One simple suggestion both Gabriel and Howell offered is to do the potentially painful work of clearing your calendar out in one swoop. That worked for Casey Cave, who works in fundraising with Hoffman at Sibley and, as she put it, lives "by my planner and calendar."

"I probably have every moment of my day scheduled up from 4:30 a.m. to 10 p.m.," she said. But those professional and social engagements began dropping off. Still feeling the need to plan out her days, she decided to take a deep breath and replace the things she had planned to do with what she was actually doing, one month at a time. In-person work events were X-ed out and replaced with the words "work from home." Zoom hangs replaced evening outings - both in reality and on the docket.

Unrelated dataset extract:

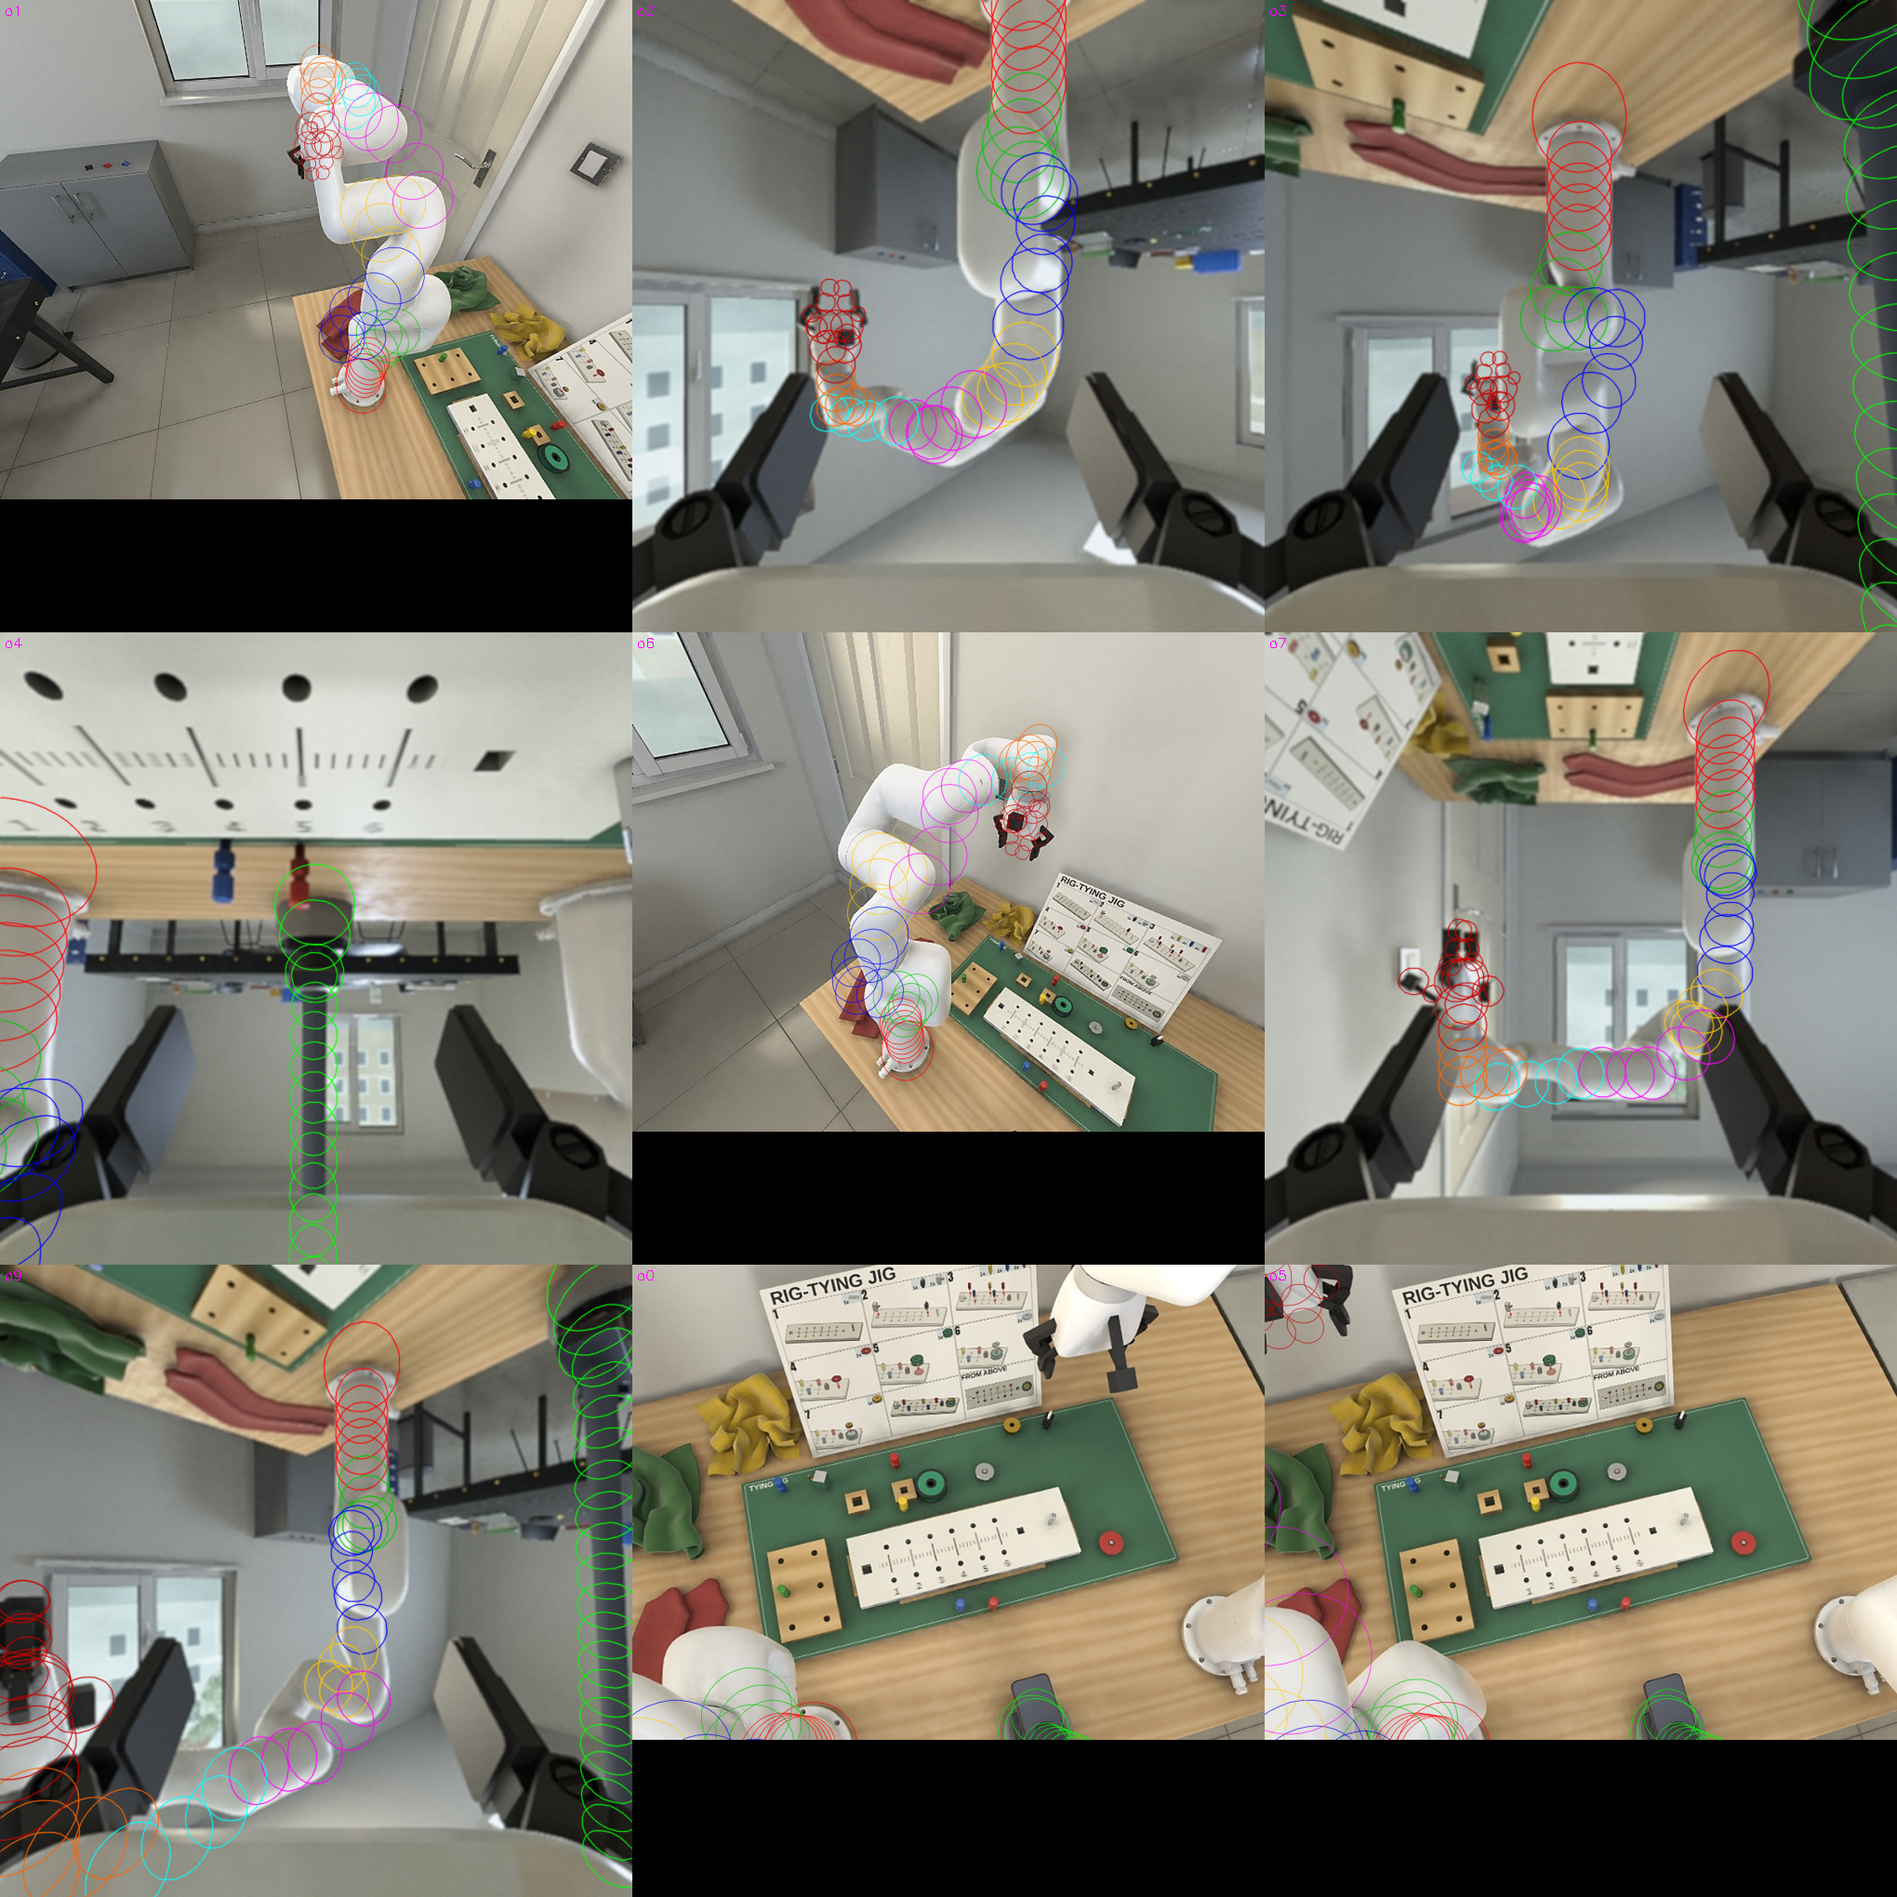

So, with each new month of self-quarantine, "I just bite the bullet and do it," Cave said. "I do it in one sweep. It's like ripping the Band-Aid off. It's a little less painful than doing it week to week."

One key to updating the calendar, Gabriel said, is to allow yourself time to mourn the things you looked forward to, even if they seem small. Don't "double up on negative emotion" by feeling guilty for being genuinely bummed that you're, say, missing a Brian Fallon concert or the "Black Widow" premiere.

After that, it's vital to keep the mind occupied in whatever way works for you. Based on her research, Gabriel argues that it's important to let go of the guilt around screen time and take the opportunity to indulge in your favorite comfort foods, as they're often "associated with social connections, love, caring for others and being cared for."

Gabriel also suggested finding replacements for rituals like concerts and rallies and church and football games that "give a sense of connective effervescence." Now New York City residents throw their windows open each day to cheer for essential workers each night at 7 p.m. Across the country, people are placing stuffed bears in their windows for children to seek. Bands are setting up in yards. People are writing each other notes in sidewalk chalk. It all helps us "feel like we're part of something larger."

"It's very easy for all our days to float into each other and for none of it to feel special," Gabriel said. But, she added, if anyone can make it through something like this, it's humanity, calendars be damned. We created the alerts, so we can defeat them.